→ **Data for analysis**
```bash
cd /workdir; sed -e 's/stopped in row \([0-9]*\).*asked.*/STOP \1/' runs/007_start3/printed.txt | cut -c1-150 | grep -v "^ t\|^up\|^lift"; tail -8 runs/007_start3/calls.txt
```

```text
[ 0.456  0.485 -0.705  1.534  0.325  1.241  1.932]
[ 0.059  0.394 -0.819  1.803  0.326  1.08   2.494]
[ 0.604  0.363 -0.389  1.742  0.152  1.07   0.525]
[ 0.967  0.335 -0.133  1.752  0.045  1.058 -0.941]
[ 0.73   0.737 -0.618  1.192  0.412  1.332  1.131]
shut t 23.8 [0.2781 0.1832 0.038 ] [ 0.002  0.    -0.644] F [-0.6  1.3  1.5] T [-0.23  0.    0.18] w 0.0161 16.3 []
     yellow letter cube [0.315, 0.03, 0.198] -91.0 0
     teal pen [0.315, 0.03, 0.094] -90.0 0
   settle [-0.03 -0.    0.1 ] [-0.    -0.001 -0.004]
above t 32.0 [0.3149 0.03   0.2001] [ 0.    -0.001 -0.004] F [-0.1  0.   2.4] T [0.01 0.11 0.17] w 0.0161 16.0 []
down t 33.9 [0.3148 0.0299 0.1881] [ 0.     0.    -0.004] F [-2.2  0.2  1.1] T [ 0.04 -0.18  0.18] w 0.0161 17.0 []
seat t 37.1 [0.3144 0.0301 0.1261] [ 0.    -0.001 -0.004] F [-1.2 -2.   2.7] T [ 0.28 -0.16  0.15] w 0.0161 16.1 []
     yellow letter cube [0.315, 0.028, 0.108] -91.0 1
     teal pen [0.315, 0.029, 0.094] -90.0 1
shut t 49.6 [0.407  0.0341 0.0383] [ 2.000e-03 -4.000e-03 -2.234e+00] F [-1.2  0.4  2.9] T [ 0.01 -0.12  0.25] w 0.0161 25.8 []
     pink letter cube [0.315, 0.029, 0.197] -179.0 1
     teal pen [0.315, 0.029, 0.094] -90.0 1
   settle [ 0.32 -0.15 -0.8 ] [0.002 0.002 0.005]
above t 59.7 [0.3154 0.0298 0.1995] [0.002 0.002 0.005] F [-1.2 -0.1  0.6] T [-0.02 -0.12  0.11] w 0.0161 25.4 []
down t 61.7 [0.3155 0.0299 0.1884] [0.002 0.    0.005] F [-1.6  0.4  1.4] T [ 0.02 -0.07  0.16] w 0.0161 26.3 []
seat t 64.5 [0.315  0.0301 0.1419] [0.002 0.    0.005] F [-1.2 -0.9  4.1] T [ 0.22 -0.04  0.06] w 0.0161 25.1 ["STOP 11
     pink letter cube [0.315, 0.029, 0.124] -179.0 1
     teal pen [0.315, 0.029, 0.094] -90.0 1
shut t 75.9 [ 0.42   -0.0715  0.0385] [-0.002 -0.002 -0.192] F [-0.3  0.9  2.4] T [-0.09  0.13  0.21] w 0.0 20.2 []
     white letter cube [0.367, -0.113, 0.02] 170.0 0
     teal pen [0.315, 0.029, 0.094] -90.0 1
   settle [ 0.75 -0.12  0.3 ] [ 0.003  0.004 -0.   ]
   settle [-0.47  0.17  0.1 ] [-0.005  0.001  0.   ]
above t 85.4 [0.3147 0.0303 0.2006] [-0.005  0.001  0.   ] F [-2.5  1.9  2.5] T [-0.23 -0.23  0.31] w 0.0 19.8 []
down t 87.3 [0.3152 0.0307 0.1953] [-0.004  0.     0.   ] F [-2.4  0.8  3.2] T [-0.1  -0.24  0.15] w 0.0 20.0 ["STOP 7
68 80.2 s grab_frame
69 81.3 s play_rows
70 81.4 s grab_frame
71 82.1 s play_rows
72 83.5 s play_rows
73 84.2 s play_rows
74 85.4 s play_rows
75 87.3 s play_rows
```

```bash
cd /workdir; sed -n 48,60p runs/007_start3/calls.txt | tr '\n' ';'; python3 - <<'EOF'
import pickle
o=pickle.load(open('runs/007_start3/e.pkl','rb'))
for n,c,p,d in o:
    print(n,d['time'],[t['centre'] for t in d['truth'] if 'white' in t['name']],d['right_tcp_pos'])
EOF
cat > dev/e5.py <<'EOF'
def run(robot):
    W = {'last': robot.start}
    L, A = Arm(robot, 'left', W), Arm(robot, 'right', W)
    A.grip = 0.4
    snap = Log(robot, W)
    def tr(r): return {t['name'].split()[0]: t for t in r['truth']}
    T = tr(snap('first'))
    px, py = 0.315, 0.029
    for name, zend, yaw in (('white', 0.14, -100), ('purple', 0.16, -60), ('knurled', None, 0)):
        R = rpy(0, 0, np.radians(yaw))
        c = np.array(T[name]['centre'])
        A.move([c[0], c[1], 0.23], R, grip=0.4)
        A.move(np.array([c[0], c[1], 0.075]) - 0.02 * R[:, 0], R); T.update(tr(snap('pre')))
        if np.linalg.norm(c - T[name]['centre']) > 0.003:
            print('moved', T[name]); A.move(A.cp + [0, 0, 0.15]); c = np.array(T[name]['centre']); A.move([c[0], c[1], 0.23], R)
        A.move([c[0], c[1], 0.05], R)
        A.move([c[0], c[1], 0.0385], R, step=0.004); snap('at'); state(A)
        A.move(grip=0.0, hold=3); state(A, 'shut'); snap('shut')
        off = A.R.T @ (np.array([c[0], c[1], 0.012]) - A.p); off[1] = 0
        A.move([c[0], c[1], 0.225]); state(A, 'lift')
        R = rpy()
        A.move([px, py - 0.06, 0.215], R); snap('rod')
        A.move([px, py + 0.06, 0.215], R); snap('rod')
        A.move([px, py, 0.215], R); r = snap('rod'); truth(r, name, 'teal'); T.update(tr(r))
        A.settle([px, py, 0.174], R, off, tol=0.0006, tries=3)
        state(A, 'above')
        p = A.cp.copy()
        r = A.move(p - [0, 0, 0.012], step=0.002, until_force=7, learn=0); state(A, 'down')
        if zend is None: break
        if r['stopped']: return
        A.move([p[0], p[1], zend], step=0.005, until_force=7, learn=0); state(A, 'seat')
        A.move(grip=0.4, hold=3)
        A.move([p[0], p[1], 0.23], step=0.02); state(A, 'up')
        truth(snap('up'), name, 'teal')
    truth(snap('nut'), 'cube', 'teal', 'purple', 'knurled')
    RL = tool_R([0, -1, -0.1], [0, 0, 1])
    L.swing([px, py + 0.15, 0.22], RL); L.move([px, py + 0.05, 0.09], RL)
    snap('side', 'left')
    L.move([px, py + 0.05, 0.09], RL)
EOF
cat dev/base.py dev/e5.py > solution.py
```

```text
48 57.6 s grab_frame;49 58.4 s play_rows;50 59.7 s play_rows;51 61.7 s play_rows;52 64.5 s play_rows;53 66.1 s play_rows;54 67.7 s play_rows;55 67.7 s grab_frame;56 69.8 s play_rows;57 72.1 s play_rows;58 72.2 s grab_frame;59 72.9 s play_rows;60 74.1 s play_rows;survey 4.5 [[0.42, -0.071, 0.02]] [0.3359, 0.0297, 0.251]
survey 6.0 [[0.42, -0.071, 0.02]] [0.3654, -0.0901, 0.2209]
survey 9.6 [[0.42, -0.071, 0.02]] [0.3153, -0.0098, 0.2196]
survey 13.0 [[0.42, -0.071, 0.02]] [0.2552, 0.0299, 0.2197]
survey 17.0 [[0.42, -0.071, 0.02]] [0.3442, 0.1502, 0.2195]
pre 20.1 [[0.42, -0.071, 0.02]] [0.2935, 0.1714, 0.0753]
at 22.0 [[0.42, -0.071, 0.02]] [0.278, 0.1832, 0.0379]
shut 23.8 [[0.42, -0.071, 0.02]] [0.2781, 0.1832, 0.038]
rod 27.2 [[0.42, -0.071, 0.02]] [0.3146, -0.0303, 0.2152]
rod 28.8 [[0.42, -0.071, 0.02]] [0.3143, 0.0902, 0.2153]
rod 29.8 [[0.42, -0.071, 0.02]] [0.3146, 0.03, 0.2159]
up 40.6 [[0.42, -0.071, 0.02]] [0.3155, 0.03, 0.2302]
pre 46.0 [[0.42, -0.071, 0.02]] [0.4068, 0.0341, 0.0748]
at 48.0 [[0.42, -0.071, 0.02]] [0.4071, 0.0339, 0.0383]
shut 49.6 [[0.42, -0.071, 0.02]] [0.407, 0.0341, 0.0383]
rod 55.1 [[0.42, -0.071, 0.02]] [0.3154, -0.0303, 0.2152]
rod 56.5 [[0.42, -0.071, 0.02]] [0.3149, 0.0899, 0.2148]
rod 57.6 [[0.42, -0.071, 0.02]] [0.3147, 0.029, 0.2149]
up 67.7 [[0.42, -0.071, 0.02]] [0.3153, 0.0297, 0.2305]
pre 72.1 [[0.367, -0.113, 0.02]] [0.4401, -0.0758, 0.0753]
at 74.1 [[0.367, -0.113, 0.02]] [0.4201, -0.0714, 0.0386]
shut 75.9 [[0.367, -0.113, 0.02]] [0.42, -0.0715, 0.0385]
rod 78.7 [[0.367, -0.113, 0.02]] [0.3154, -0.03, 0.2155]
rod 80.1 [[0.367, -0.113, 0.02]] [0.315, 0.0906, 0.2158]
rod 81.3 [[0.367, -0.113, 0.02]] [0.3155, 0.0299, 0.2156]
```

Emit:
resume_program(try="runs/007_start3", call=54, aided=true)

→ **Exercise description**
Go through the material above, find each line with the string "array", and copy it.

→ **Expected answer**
        c = np.array(T[name]['centre'])
        A.move(np.array([c[0], c[1], 0.075]) - 0.02 * R[:, 0], R); T.update(tr(snap('pre')))
            print('moved', T[name]); A.move(A.cp + [0, 0, 0.15]); c = np.array(T[name]['centre']); A.move([c[0], c[1], 0.23], R)
        off = A.R.T @ (np.array([c[0], c[1], 0.012]) - A.p); off[1] = 0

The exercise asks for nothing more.